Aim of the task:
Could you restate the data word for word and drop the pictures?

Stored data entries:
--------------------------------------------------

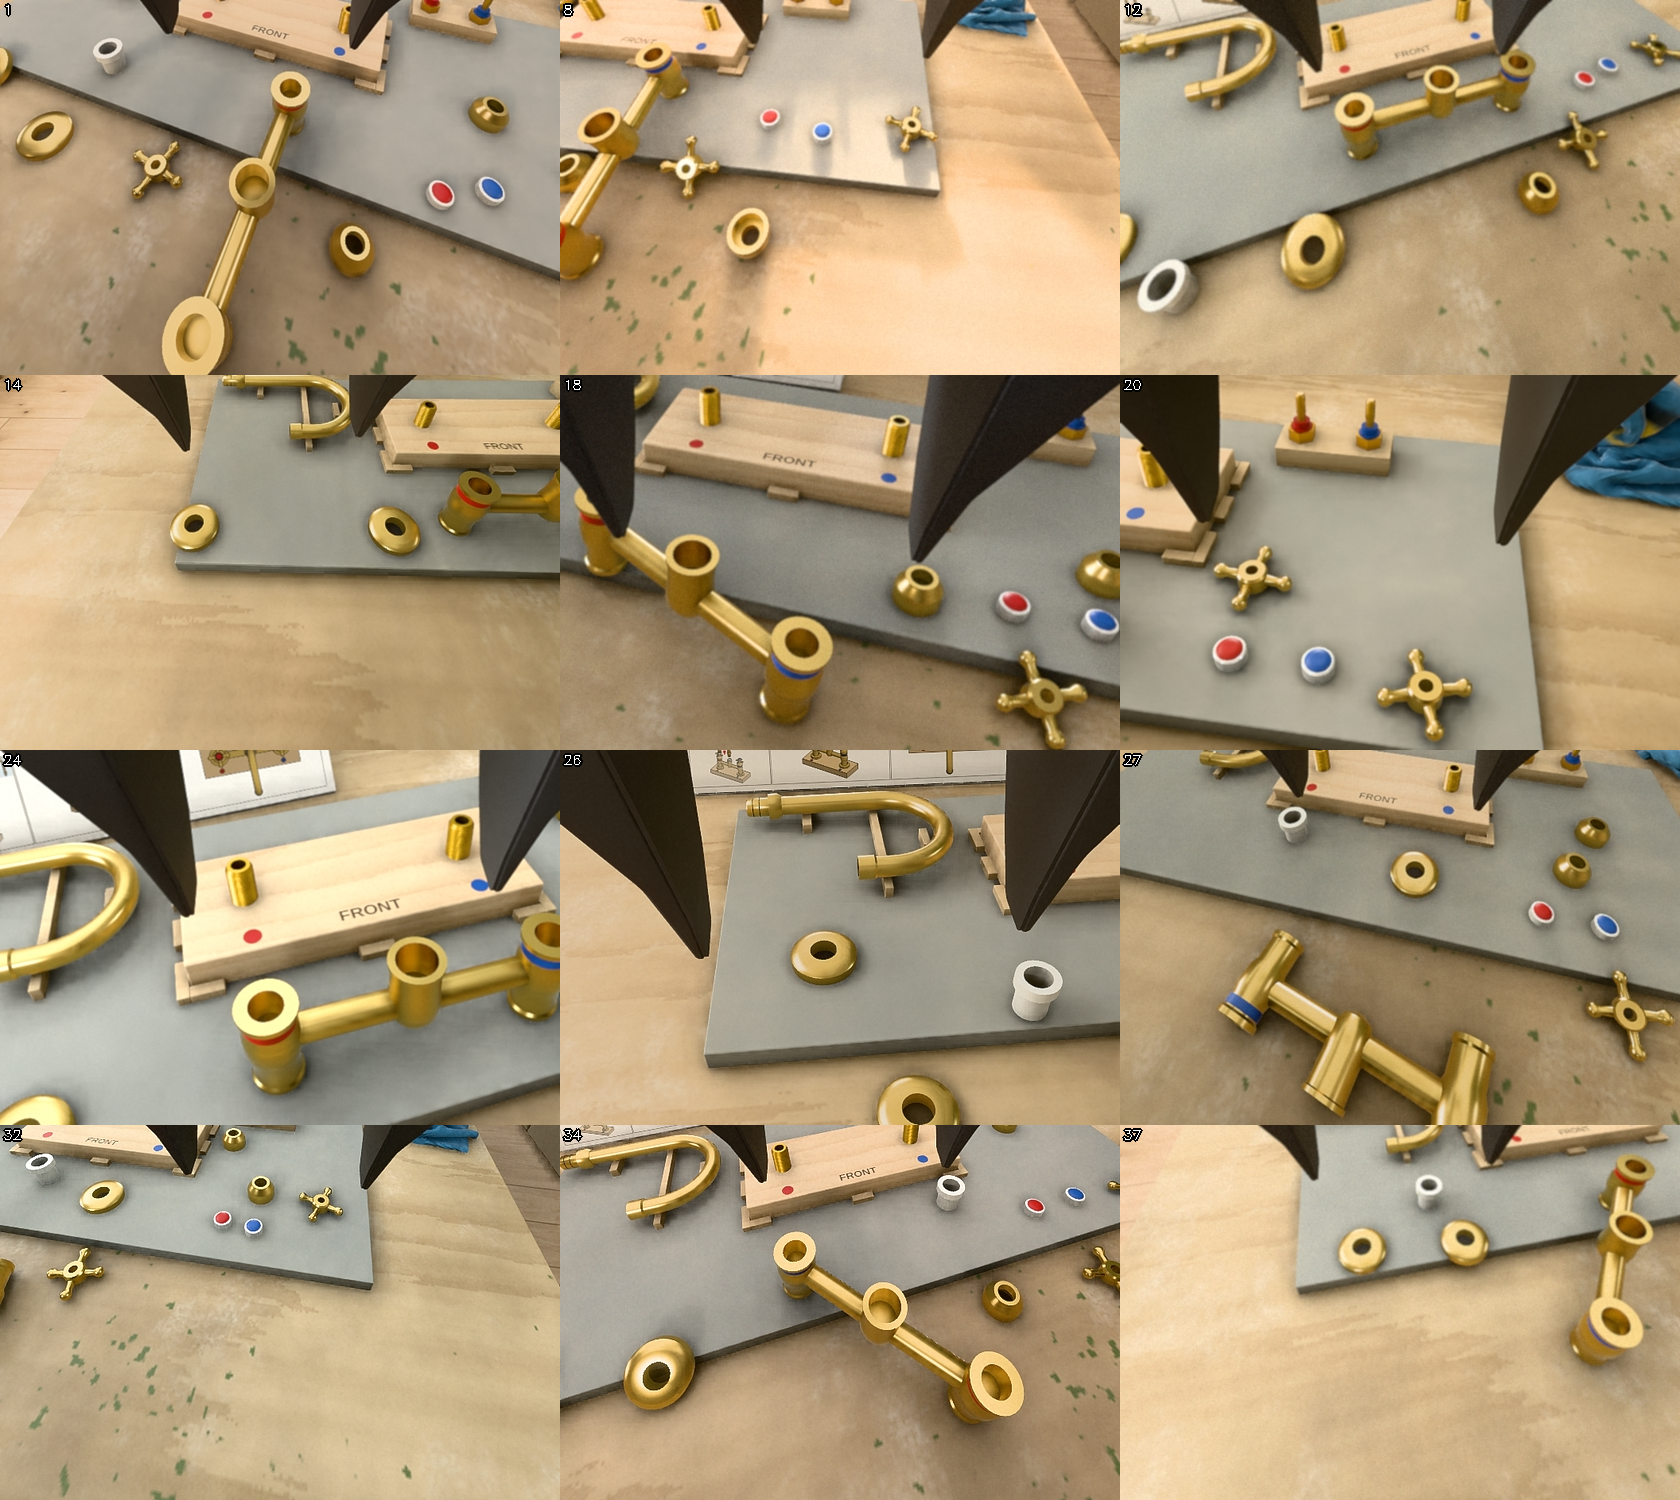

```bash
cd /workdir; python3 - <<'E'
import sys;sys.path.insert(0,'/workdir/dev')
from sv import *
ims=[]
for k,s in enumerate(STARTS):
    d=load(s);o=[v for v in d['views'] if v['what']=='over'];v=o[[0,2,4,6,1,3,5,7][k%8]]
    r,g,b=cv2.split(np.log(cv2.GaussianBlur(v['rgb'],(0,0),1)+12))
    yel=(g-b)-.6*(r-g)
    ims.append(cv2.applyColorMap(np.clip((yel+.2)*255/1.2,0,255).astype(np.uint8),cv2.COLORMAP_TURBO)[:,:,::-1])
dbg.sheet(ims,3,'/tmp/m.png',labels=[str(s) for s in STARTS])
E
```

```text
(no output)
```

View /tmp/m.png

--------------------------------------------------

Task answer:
```bash
cd /workdir; python3 - <<'E'
import sys;sys.path.insert(0,'/workdir/dev')
from sv import *
ims=[]
for k,s in enumerate(STARTS):
    d=load(s);o=[v for v in d['views'] if v['what']=='over'];v=o[[0,2,4,6,1,3,5,7][k%8]]
    r,g,b=cv2.split(np.log(cv2.GaussianBlur(v['rgb'],(0,0),1)+12))
    yel=(g-b)-.6*(r-g)
    ims.append(cv2.applyColorMap(np.clip((yel+.2)*255/1.2,0,255).astype(np.uint8),cv2.COLORMAP_TURBO)[:,:,::-1])
dbg.sheet(ims,3,'/tmp/m.png',labels=[str(s) for s in STARTS])
E
```

```text
(no output)
```

View /tmp/m.png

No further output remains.